Jon Stewart's podcast The Weekly Show is at least pretty good. He snapped out of that disastrous spell that was seen in the Apple show and is back to his old self. Smart and funny. You know the type, Jeff.
JFH was actually a visionary. He saw that in a few years, thanks to the great depression, you could buy a house for a nickel.
Walker, in a few years, ended up in Europe hiding from corruption charges. I could see Mamdami, in a few years, hiding in Europe, trying to escape the pitchforks.....
I agree 100% that the right made socialism a meaningless term.

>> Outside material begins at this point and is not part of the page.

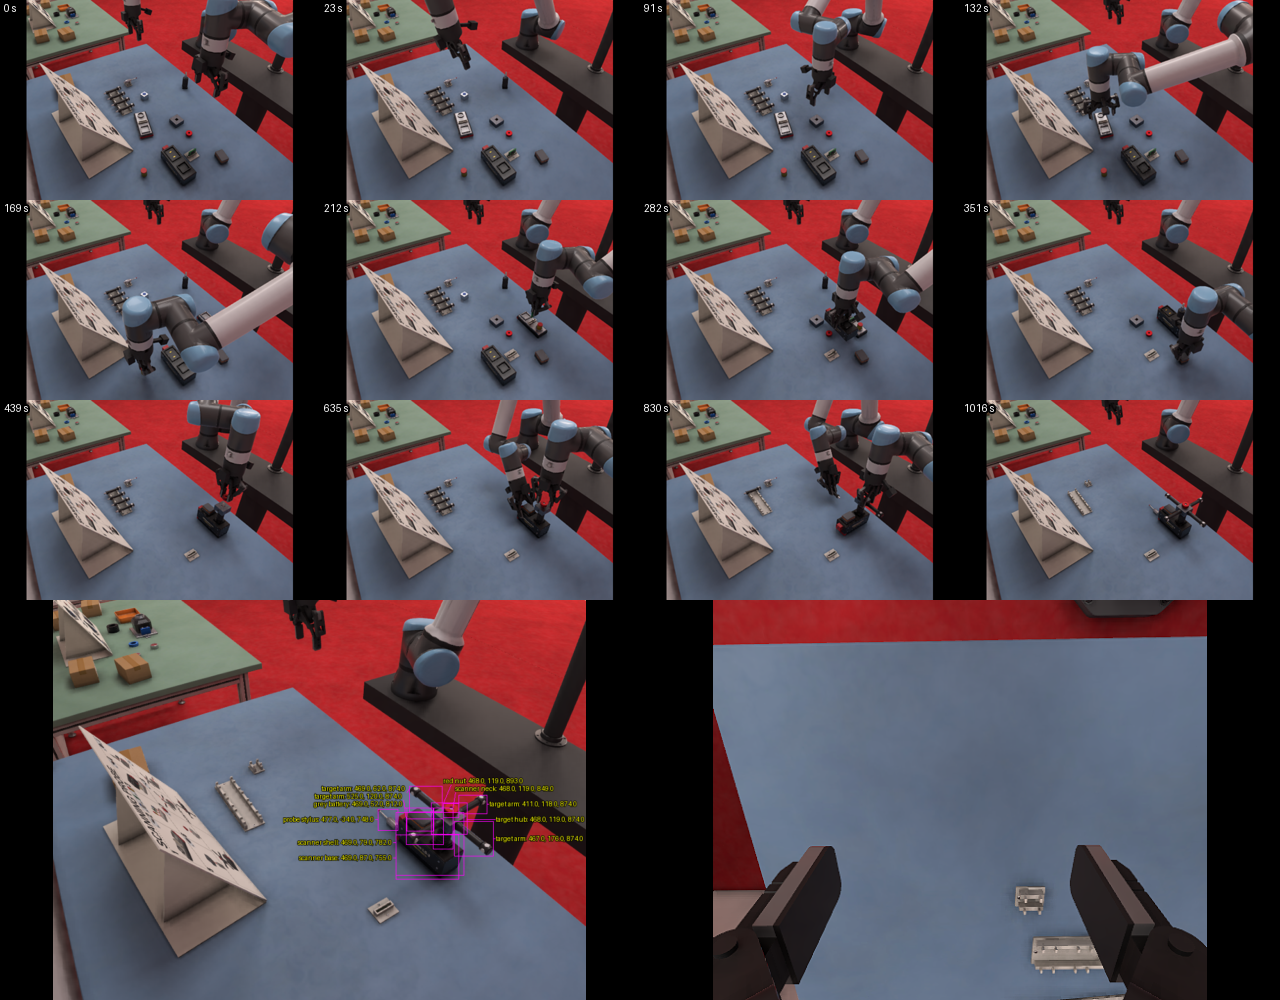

It parallels what the left did with “white supremacy,” “racist,” and “fascist.” 20 years ago, calling someone a racist or white supremacy had power. It steadily lost power as every Republican nominee was denounced as such…like Mitt Romney. Then in 2020, making eating Thai food as a non-Thai person was white supremacy or adjacent. Shockingly, it lost its effect. Then the actual racists feel emboldened. It’s the boy-who-cried-wolf problem.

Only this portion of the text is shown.